Снова они едут, конники. От Немана — низким лугом. Целую вечность, кажется, шлепают по воде. И они, и терпеливые кони молчат. А над ними, над кочками и водой, с надрывом стонут первые, еще бездомные чибисы. Невидимо носятся во тьме, потом снижаются, пролетают, шелестя крыльями и отчаянно
Теперь уже Гена ехал впереди.
В тихом и бесконечном раздумье Руневич представлял себе его отчетливо, привычно. В новом черном полушубке, расстегнутом у ворота, чтобы видны были «кубари», в летней артиллерийской фуражке, слегка набекрень. Тихонов из тех, что в первую осень распевали с присвистом про «резину», до ужаса щедро брошенную на дорогах отступления… Однако по немецкому вызову весной сорок второго в жандармерию Гена не явился, как иные из «бойцов», в Германию, врагу служить, не поехал. Скрывался по людям, а потом, осенью, пришел в отряд. До армии Гена учился, войну начал с одним кубариком, второй заработал уже здесь. Веселый парень, голосистый, пустоватый. Бабник. И питает заметное пристрастие к заповеди: «Ура, ура, а сам в кусты!..»

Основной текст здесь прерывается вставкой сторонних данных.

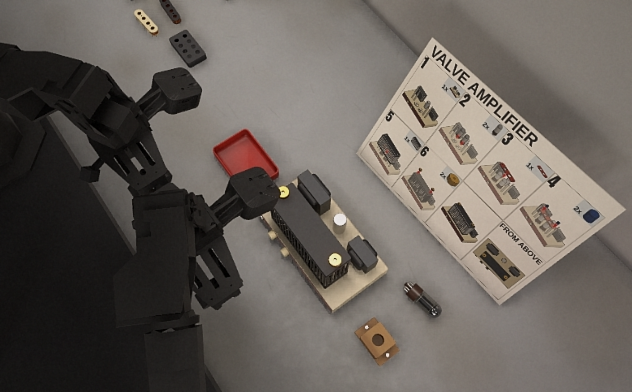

За ним чвакает по воде Дайлидёнок. Этот из «гвардейцев», комсомолец, из Костиной Лани. Один из тех ребят, что первыми в округе стали партизанами, что готовились к борьбе уже в сорок первом, припрятывая брошенное оружие. Он в кубанке с красной ленточкой наискосок, на добром коне, которого недавно «сбомбил» на теплом хуторе, еще непуганом, под самым боком у хваленого районного гарнизона. Смелый хлопец Алеша, умный, душевный. А с виду — беззаботный, румяный и кругленький, с оттопыренной нижней губой, ежеминутно, был бы повод, повторяющий подхваченную где-то присказку о батяне — «нехай живет».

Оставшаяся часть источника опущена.